Interestingly, I discovered my answer to that question this past weekend. I was registered for a trail race that was to take place Saturday. It would be my first race ever with my husband Patrick and we’d trained all summer for it.
The week before the race is a familiar one for me. It’s time to taper training with light runs, and easy strength training to ensure the knees and ankles stay strong. I don’t drink wine or alcohol (trust me, a huge sacrifice). The night before, I’ll be too nervous to sleep. The morning of, I’ll have no appetite and will have to force myself to eat my eggs/avocado. The race will begin and I’ll be counting the minutes until I reach the finish line.
And I’ll be wondering “Why I do this to myself?”
But the race was canceled two days before due to the wildfires nearby. So I should have been relieved, right? I’m off the hook.
Instead, I felt restless and dissatisfied.
We can’t stay home and watch TV because we just can’t. Putting our work out there makes us vulnerable and scared. Going after and winning a big project then realizing you have to do it. Making yourself register for a race and then you have to run it. Quitting your job. Trying a new adventure.
Pushing outside our comfort zone sucks for many of us.
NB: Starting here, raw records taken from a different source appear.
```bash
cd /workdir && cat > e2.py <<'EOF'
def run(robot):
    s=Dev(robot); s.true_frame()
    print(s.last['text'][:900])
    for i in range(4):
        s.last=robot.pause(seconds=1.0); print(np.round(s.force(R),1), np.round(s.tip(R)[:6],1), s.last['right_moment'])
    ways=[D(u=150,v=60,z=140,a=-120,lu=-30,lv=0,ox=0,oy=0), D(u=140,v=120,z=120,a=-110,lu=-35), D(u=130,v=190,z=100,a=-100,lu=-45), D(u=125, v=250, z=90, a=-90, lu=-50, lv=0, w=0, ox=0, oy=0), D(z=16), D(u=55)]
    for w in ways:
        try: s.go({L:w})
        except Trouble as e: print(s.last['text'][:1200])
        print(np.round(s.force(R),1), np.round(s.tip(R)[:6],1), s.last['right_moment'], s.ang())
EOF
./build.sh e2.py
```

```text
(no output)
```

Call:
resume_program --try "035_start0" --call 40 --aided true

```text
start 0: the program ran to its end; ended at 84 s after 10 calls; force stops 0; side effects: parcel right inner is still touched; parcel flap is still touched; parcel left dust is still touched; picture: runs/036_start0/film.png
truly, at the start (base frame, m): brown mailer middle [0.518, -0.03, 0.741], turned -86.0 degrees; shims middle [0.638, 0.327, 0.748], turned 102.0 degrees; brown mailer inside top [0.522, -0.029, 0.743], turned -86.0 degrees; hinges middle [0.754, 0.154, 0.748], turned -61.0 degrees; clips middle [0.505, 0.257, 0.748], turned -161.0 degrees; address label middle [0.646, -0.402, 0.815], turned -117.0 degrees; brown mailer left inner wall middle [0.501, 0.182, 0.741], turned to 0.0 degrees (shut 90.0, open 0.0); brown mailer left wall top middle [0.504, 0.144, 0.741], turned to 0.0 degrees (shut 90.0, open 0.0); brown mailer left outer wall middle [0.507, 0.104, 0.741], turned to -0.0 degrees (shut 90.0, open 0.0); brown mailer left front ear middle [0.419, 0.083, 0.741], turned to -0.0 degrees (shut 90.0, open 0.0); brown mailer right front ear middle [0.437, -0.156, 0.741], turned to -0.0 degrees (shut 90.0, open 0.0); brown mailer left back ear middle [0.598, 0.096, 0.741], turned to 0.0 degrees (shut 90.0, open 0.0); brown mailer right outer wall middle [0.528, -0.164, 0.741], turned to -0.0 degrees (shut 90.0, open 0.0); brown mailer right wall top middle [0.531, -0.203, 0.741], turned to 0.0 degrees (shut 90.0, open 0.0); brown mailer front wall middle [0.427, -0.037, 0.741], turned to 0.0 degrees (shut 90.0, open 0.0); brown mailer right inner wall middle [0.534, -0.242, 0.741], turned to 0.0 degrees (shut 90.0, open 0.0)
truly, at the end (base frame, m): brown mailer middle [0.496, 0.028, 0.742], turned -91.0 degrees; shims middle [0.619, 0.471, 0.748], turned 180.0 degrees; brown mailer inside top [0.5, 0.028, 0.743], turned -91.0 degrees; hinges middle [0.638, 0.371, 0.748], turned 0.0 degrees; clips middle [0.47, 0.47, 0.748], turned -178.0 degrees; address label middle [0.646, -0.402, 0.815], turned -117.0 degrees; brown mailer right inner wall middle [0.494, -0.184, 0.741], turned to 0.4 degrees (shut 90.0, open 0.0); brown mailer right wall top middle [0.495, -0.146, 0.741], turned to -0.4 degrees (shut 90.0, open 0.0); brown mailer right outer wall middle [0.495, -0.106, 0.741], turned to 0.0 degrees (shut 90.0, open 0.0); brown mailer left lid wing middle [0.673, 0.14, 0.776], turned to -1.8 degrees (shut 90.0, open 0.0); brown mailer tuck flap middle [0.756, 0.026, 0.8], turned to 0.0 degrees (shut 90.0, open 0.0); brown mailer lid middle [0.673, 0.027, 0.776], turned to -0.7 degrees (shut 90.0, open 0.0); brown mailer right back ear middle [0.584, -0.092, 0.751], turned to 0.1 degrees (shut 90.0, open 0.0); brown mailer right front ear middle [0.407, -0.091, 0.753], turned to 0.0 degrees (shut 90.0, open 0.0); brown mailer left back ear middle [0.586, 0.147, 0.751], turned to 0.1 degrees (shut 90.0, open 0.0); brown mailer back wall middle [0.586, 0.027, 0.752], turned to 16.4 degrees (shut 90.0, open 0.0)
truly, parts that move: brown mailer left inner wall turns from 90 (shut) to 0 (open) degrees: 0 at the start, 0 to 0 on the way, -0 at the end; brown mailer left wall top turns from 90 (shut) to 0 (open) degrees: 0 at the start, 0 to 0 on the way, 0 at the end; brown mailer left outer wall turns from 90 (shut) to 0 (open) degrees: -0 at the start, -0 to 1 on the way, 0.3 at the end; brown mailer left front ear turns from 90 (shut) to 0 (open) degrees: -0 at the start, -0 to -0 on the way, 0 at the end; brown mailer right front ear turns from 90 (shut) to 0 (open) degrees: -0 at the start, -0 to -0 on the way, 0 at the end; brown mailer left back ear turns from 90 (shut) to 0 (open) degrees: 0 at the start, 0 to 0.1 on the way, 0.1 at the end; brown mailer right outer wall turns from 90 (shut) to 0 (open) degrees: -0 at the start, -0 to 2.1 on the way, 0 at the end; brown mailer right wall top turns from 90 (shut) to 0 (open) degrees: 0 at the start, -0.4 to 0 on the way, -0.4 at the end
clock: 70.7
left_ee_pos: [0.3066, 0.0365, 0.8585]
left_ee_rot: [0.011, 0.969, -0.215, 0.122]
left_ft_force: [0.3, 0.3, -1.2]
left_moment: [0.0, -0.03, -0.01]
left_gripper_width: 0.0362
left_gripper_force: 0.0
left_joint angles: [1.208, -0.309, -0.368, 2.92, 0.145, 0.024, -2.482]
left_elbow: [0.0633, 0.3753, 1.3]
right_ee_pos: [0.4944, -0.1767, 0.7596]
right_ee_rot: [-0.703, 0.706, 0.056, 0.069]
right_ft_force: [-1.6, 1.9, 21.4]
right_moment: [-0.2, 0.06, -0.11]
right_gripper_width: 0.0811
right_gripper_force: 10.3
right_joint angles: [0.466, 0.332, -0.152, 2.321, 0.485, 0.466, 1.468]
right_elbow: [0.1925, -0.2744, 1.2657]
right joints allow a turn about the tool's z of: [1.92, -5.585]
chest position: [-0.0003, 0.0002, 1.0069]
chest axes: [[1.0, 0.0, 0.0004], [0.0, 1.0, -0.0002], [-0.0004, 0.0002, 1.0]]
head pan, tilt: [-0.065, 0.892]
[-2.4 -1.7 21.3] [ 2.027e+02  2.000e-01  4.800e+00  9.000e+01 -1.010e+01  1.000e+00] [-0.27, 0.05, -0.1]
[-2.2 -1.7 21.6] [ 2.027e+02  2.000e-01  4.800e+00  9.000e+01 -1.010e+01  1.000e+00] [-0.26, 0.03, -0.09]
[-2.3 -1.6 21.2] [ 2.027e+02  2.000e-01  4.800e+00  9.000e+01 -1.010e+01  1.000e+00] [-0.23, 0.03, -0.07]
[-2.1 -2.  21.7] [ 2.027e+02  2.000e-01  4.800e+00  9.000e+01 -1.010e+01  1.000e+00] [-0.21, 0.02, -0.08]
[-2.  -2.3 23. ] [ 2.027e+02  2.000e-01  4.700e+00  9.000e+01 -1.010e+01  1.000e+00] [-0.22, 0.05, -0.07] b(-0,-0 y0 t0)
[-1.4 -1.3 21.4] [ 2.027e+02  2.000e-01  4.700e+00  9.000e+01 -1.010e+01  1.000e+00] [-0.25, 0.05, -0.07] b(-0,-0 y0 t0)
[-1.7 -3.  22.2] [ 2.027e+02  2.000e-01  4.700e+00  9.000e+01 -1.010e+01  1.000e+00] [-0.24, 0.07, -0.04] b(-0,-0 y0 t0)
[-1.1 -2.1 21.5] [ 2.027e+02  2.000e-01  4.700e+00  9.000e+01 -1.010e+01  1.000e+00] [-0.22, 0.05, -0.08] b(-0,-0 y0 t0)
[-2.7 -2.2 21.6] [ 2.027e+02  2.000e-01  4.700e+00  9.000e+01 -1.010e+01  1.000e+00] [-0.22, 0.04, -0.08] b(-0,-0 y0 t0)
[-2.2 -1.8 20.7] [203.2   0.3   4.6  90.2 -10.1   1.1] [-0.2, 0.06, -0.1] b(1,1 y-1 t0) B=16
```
But that dissatisfaction you might be struggling with could be because you’ve let fear win and have played it safe. I’d take vulnerability and fear any day over restlessness and dissatisfaction, to experience that feeling of accomplishment afterwards.
I use relative terms here because these statements mean something different for each of us. Our comfort zone, pushing our boundaries, and accomplishments are all at different levels (I’m not launching an haute couture collection nor am I running the Leadville 100). The more we do it, however, the more we recognize that sick feeling and are able to push through it. Notice, I didn’t say make it go away.
It’s not a sign of weakness like I originally thought, but a sign of strength.
A friend of mine in technology once said to me, “we’re all just faking it,” when I confessed to feeling over my head on something. We’re all putting ourselves out there. Most of us are really worried about it. But it shouldn’t let it stop us. Remember the alternative – playing it safe – vs. that prize at the end of having accomplished something.
PS. That’s Patrick in the photo climbing Mt. Marathon in Seward, Alaska. He was swearing at me during the climb. But he talks about it a lot now. Wink, wink.
I’d really like to know what you think. Is it hard for you to take a big leap?[ssba]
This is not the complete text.